We arrive at a deeper understanding and empathy with the world by getting out into it. If there’s been a curse to the pandemic, it’s the distinct lack of getting out there to encounter a different perspective on things than you might have sheltered in place with your favorite sound bites and tweets.

If the last 6-7 years were defined by anything, it’s this growing assurance that your side is right and any other is wrong. The world seemingly spiraled down into an antagonistic cesspool of us versus them. What’s missing is empathy: the putting ourselves in their shoes part. Seek first to understand and then to be understood, as Stephen Covey would have put it. He’d be shaking his head at the world we find ourselves in today.

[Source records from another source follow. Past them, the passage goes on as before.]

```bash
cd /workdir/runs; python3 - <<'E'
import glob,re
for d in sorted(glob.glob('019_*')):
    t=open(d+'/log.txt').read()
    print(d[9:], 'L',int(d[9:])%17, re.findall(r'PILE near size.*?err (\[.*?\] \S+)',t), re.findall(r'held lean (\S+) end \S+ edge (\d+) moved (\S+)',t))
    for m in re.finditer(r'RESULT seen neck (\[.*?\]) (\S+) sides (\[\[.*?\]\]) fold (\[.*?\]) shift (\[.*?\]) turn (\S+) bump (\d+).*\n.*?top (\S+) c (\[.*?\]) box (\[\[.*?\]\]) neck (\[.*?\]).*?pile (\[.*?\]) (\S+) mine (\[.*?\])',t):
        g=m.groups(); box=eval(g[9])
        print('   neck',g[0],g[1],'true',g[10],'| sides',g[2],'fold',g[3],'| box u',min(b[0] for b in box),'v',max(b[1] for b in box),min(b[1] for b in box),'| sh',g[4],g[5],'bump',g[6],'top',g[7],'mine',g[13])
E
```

Getting out to meet the world is the solution to this problem. Seeing things the way they look from the other side offers perspective unavailable to those who don’t venture past the mailbox. The idea of getting out to see the world seems to be the most logical thing in the world to many of us, but fills others with dread. Would you live your life forever in a shell or break out of your limited view of the universe and see what’s really out there?

This week I’m getting back out in the world, not for work, but for pleasure. To see things from a different vantage point, to seek the truth about how things are in a place other than here. To bathe my head in atmospheres unknown to my feet and return with a new perspective on this world. And then, boldly, to do it again.